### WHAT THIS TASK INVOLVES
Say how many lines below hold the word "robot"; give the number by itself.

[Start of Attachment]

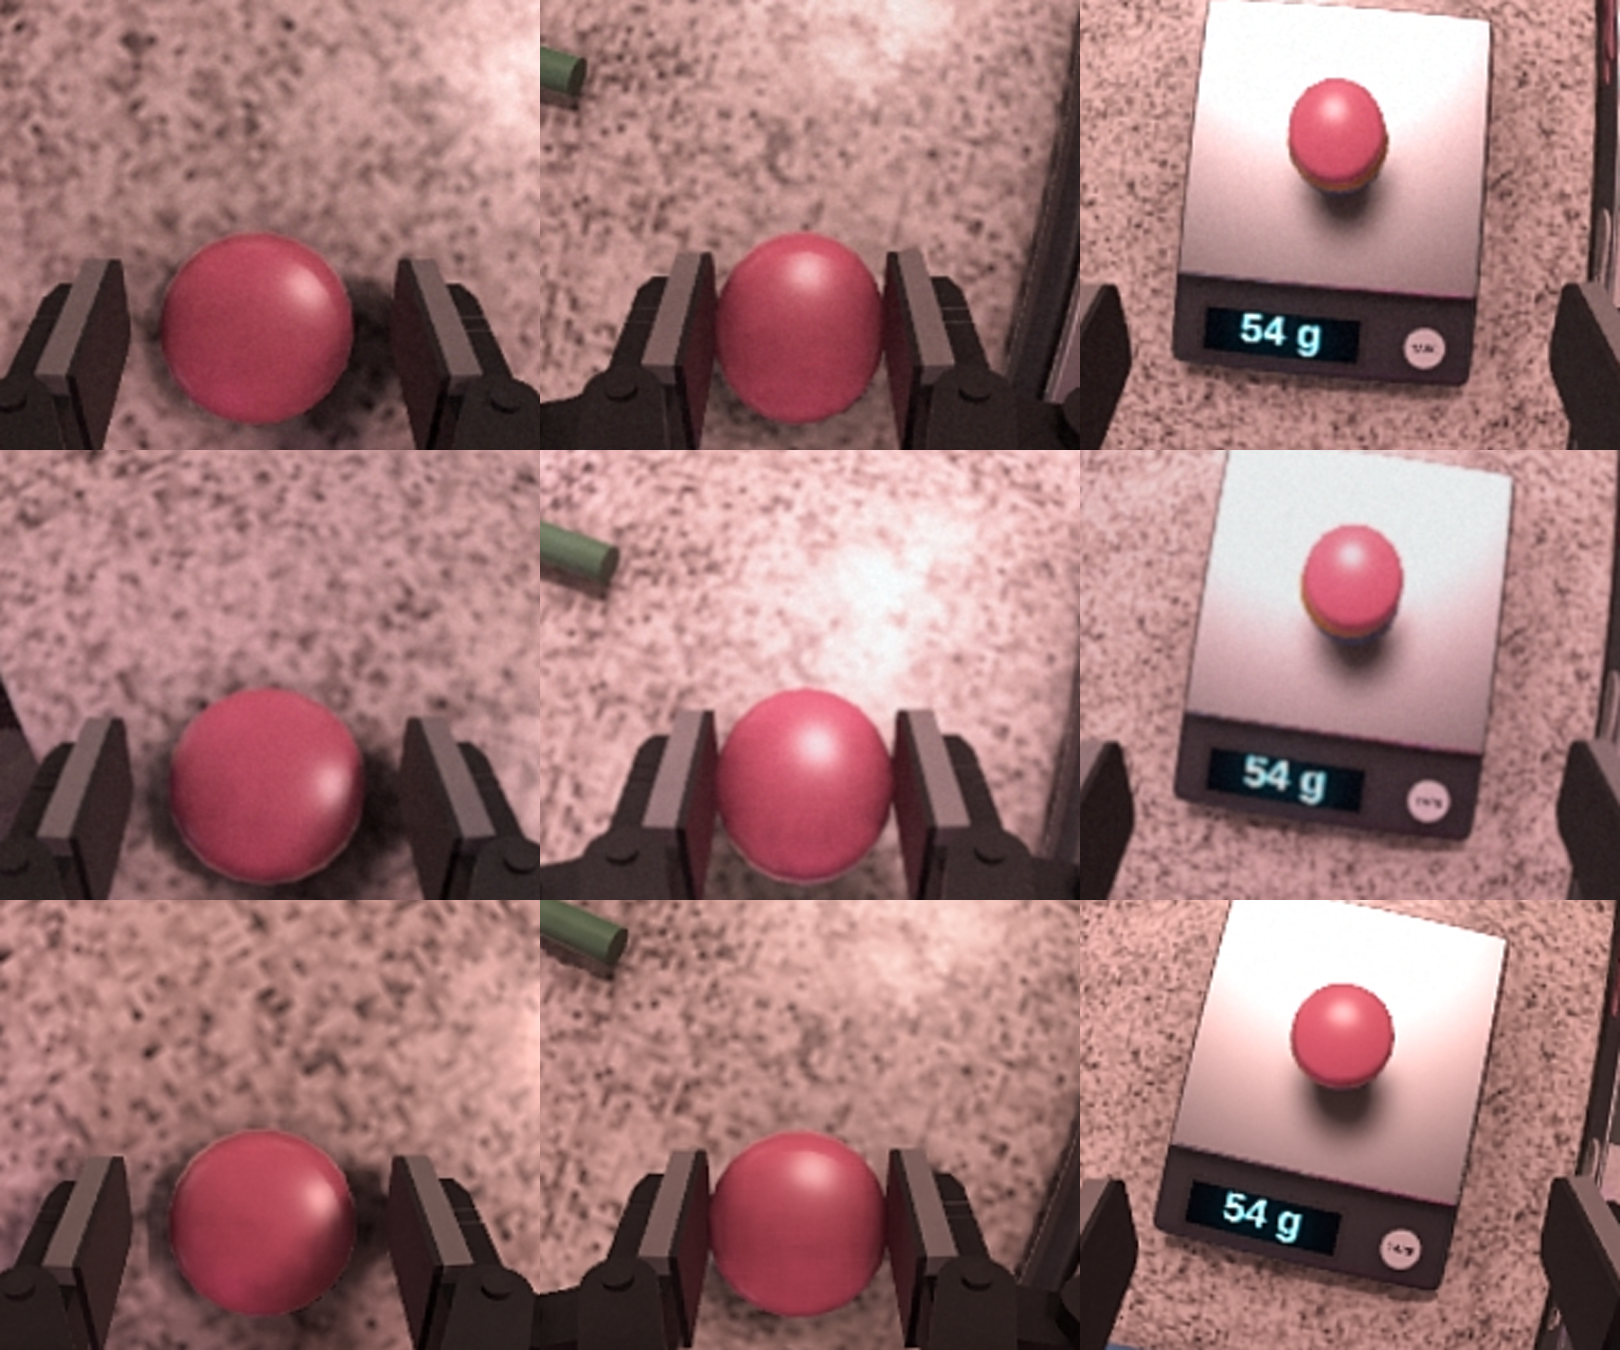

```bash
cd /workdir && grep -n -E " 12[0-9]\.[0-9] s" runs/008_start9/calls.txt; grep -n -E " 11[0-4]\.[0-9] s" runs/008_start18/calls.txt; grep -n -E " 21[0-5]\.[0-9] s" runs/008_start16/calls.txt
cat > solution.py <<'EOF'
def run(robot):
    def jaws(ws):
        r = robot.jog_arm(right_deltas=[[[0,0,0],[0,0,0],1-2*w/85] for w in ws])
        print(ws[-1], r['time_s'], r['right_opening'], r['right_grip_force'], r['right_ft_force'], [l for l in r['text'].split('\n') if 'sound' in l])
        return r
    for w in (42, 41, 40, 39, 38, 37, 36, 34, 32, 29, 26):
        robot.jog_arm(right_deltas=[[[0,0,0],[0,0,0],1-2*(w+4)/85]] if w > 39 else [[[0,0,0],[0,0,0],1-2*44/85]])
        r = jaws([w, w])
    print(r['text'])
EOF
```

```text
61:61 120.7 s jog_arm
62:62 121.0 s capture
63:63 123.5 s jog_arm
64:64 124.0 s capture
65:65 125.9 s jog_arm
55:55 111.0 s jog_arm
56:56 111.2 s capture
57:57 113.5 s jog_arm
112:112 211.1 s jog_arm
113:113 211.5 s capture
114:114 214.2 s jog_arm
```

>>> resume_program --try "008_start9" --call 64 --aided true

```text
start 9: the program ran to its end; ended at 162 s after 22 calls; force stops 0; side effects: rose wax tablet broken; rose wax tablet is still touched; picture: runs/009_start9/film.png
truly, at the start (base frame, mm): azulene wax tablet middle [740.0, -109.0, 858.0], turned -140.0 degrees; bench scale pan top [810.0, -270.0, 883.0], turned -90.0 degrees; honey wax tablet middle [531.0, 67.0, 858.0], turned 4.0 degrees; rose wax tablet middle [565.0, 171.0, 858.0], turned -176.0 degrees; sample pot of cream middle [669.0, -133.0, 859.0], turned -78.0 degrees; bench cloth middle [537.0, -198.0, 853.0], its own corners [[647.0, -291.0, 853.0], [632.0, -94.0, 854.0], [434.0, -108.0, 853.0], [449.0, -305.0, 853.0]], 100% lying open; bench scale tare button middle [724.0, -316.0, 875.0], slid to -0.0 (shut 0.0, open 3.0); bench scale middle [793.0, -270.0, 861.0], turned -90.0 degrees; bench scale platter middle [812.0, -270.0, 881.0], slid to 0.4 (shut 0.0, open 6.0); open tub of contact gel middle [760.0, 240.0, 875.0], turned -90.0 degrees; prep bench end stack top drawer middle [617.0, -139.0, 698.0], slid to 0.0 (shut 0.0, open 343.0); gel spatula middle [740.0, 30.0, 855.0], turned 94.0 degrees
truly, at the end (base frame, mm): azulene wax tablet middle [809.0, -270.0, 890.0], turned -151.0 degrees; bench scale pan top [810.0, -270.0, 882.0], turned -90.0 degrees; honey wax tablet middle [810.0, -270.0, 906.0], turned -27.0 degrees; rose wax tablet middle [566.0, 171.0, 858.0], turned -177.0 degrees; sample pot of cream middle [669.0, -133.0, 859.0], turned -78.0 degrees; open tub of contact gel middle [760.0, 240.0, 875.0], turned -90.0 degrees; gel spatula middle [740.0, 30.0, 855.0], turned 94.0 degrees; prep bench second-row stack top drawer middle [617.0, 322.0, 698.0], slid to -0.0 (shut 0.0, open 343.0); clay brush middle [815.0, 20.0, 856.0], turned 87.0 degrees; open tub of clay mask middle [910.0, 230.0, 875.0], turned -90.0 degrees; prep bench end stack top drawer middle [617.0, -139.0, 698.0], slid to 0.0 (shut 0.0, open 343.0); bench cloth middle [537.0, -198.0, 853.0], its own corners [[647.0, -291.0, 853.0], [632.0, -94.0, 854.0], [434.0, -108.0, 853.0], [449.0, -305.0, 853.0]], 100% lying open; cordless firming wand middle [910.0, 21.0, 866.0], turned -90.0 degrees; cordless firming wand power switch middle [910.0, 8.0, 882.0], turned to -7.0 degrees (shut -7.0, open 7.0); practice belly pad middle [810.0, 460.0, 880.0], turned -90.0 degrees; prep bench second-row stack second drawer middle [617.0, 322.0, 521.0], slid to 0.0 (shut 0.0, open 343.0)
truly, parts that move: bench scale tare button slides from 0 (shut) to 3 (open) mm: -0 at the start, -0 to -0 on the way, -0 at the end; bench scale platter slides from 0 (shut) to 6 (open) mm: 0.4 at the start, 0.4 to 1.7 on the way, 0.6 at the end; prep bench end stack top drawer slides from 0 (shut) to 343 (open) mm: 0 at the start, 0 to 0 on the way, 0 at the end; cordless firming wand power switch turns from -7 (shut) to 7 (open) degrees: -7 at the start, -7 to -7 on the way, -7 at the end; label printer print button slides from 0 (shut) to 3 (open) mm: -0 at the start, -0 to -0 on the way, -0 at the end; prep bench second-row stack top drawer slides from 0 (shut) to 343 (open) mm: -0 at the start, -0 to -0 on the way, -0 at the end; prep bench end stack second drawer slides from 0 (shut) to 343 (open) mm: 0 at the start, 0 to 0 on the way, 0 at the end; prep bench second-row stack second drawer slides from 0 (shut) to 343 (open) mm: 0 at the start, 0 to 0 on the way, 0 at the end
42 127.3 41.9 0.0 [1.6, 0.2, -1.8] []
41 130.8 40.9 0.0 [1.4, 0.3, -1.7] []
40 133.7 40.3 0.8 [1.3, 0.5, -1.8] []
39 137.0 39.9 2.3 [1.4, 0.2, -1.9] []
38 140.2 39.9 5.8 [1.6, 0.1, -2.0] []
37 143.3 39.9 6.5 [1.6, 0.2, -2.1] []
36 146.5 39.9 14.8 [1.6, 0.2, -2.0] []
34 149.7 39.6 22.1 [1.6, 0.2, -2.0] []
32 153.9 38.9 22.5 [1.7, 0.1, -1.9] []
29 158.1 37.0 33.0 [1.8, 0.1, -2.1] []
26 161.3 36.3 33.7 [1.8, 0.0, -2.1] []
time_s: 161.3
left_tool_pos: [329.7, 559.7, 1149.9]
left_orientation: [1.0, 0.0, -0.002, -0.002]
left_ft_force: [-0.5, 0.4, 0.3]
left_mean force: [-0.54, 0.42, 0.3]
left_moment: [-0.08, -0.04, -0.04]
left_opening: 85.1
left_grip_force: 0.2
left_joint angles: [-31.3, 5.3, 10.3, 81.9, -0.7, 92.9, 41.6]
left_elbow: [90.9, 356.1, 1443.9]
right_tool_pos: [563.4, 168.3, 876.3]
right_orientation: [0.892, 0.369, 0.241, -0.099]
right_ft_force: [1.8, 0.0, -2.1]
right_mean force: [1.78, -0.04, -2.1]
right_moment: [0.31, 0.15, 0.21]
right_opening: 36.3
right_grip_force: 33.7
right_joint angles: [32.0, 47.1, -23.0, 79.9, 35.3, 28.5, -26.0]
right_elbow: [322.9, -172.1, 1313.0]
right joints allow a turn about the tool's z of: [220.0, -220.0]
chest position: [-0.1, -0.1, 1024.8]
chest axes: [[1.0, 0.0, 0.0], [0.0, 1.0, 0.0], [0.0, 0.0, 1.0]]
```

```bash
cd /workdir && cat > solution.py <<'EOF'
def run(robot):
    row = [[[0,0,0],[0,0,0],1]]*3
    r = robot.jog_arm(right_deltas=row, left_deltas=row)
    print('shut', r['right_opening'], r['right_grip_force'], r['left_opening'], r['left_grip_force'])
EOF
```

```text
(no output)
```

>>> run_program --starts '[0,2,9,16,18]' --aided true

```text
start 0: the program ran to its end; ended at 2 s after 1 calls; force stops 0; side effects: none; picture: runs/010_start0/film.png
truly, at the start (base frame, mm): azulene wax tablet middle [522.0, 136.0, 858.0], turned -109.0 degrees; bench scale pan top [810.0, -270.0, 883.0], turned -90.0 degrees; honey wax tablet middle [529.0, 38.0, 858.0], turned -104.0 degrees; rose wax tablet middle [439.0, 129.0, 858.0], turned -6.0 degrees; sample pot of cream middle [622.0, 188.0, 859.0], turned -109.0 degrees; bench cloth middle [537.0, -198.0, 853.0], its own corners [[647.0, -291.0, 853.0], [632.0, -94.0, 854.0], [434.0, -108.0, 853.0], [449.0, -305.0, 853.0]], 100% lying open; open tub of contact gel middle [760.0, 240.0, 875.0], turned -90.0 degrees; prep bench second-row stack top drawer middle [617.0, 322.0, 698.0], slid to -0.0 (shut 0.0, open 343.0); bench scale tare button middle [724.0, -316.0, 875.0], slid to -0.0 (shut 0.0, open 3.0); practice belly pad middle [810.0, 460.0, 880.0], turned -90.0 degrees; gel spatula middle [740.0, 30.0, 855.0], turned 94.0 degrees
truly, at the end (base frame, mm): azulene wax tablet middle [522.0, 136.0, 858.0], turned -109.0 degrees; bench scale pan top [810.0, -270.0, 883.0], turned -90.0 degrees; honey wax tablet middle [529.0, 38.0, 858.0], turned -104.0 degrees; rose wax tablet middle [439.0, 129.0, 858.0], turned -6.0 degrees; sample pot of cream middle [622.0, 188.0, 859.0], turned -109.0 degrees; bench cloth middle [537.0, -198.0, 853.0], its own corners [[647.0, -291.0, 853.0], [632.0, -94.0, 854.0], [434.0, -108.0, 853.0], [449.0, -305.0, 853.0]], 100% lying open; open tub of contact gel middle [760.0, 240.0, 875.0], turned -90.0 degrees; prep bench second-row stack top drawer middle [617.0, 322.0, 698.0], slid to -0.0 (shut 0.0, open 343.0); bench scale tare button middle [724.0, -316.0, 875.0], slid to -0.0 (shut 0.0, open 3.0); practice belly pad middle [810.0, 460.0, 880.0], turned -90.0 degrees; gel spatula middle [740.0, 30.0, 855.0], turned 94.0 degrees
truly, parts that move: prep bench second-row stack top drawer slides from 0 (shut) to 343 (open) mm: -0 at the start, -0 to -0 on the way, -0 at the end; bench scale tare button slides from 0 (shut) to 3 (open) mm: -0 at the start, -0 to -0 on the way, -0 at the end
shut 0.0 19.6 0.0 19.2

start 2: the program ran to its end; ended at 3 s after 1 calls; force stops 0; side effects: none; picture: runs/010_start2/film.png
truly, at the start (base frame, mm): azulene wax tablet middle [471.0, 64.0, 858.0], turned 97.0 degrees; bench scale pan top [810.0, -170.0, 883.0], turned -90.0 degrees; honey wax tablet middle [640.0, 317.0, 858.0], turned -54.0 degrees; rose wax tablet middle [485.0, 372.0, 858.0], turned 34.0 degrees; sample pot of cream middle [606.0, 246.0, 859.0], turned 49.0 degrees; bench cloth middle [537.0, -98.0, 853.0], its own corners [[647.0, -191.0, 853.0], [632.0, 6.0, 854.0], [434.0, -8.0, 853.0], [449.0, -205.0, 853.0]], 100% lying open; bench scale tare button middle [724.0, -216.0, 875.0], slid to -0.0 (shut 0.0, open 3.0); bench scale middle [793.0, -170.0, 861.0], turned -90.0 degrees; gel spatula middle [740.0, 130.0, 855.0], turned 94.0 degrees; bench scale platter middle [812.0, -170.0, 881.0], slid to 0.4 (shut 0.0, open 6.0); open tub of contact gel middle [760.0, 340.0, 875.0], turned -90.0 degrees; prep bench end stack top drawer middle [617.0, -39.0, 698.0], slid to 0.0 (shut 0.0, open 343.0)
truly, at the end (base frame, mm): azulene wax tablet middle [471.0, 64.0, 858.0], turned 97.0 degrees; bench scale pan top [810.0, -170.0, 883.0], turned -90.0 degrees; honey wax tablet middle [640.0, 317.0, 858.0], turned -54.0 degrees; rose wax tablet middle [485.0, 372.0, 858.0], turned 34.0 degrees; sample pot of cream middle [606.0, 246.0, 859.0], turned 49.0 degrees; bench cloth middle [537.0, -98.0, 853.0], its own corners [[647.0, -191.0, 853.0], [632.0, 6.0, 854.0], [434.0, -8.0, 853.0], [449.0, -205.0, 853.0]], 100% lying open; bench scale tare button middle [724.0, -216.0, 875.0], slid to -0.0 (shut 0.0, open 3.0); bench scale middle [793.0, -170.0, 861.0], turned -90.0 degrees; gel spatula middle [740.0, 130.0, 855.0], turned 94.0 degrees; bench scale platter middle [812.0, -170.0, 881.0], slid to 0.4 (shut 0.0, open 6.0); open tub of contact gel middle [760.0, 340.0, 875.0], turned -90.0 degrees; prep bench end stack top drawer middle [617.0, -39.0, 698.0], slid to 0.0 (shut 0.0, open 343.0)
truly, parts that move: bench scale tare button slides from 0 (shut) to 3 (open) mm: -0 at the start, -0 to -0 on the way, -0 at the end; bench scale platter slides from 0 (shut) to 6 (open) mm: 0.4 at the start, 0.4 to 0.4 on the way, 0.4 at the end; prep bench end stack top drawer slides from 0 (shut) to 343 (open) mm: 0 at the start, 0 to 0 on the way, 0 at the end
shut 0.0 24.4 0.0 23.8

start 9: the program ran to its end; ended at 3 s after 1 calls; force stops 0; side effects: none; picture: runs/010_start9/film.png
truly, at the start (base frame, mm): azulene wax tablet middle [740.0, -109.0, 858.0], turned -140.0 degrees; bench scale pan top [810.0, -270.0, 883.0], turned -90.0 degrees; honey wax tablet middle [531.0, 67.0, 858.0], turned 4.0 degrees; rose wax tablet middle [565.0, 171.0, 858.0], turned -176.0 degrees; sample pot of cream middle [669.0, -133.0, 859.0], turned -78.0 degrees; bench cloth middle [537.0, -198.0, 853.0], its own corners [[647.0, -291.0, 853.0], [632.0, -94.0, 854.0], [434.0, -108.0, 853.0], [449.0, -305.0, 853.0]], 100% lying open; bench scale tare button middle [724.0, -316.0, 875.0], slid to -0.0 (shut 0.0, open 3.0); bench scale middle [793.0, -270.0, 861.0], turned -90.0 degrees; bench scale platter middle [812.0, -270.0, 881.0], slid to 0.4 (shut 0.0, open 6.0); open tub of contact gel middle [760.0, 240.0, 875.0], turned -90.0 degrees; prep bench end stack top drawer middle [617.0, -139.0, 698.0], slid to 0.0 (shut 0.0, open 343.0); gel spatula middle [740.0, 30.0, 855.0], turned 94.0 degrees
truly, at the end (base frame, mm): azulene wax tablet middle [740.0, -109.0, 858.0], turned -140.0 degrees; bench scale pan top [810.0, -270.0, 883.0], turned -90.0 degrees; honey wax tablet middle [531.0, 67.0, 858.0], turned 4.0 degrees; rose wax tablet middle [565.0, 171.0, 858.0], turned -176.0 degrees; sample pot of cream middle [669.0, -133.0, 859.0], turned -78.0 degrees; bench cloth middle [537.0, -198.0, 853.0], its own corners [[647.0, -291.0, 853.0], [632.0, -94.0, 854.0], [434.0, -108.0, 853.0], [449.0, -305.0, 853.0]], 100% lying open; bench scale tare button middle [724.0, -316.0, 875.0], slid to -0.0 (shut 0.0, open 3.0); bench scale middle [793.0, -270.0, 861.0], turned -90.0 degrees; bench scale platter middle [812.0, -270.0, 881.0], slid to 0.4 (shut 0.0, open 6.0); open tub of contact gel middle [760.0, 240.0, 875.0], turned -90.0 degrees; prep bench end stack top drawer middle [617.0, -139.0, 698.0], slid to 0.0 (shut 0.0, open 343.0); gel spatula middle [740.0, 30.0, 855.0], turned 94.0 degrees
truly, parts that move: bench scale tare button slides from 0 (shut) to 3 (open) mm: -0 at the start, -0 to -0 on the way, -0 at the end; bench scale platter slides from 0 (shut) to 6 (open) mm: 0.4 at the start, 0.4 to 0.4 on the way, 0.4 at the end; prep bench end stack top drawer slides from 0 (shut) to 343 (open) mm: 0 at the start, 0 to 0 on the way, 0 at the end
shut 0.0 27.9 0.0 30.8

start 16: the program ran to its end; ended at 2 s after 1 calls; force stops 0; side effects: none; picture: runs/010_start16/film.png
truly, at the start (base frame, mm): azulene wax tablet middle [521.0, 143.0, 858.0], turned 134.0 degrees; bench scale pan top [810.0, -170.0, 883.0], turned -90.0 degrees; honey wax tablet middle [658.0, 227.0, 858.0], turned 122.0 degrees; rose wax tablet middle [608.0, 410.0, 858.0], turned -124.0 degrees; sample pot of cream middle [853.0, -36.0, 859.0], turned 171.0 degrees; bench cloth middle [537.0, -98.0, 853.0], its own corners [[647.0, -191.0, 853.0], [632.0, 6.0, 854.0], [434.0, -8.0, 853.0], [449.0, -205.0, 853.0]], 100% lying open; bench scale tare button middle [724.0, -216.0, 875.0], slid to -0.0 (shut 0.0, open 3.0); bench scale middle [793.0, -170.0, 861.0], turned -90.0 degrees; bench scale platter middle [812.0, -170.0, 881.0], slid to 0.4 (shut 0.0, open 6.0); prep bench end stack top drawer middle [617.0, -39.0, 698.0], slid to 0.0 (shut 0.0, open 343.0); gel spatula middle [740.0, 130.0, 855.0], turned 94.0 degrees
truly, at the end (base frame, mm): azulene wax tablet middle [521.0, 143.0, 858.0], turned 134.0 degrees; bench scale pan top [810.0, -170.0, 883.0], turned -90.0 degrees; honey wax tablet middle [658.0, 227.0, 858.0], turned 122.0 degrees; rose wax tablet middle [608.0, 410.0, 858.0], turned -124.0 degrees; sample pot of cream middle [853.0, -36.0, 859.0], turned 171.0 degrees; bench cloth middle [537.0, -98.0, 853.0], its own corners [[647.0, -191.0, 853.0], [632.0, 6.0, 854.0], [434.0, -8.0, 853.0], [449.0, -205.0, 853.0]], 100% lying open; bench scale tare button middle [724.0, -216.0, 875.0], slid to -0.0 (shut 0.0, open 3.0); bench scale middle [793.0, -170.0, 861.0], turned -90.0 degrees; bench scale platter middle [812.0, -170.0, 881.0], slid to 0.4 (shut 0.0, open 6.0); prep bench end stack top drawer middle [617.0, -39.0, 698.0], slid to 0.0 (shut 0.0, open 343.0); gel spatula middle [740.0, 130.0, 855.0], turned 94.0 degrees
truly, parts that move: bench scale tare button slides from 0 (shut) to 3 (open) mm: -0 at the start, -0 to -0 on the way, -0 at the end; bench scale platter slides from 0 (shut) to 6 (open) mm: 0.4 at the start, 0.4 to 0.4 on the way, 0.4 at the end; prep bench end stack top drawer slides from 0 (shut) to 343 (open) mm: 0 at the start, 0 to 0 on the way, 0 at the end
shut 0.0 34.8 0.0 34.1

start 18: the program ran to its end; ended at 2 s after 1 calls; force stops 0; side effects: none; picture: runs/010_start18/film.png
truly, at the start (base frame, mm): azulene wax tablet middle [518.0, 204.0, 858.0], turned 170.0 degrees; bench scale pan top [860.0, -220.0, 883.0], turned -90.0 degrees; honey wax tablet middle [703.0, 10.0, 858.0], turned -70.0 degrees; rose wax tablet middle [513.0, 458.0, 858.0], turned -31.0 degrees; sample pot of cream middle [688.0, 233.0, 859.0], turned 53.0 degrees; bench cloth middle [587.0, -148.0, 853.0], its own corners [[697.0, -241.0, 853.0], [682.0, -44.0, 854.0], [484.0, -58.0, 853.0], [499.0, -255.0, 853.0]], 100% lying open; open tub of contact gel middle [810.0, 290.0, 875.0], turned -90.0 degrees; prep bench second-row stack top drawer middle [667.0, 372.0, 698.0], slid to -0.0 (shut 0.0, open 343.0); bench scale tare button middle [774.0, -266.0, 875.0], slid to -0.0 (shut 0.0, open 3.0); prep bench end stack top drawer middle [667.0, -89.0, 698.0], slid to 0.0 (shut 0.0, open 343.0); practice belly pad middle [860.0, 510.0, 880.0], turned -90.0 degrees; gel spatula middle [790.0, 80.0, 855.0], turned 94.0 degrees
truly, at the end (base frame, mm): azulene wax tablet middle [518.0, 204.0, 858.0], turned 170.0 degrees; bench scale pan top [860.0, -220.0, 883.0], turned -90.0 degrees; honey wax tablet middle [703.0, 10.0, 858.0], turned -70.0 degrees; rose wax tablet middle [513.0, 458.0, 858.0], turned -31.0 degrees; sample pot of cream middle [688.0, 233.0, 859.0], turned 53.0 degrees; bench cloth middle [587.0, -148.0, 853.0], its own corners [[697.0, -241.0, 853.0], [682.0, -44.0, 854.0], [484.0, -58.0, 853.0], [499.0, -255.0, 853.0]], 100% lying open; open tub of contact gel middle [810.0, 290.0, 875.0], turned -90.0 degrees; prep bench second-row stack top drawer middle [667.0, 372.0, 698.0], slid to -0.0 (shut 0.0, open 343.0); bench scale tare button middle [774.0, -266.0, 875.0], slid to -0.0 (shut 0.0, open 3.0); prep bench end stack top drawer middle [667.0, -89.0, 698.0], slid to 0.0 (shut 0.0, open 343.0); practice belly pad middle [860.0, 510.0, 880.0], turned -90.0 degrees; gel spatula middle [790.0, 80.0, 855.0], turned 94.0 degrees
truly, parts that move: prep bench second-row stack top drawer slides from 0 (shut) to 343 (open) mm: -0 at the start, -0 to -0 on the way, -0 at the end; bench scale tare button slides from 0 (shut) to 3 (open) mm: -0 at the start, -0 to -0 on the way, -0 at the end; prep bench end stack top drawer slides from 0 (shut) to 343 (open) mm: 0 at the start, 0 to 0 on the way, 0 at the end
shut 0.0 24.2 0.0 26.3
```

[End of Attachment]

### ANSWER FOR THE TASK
5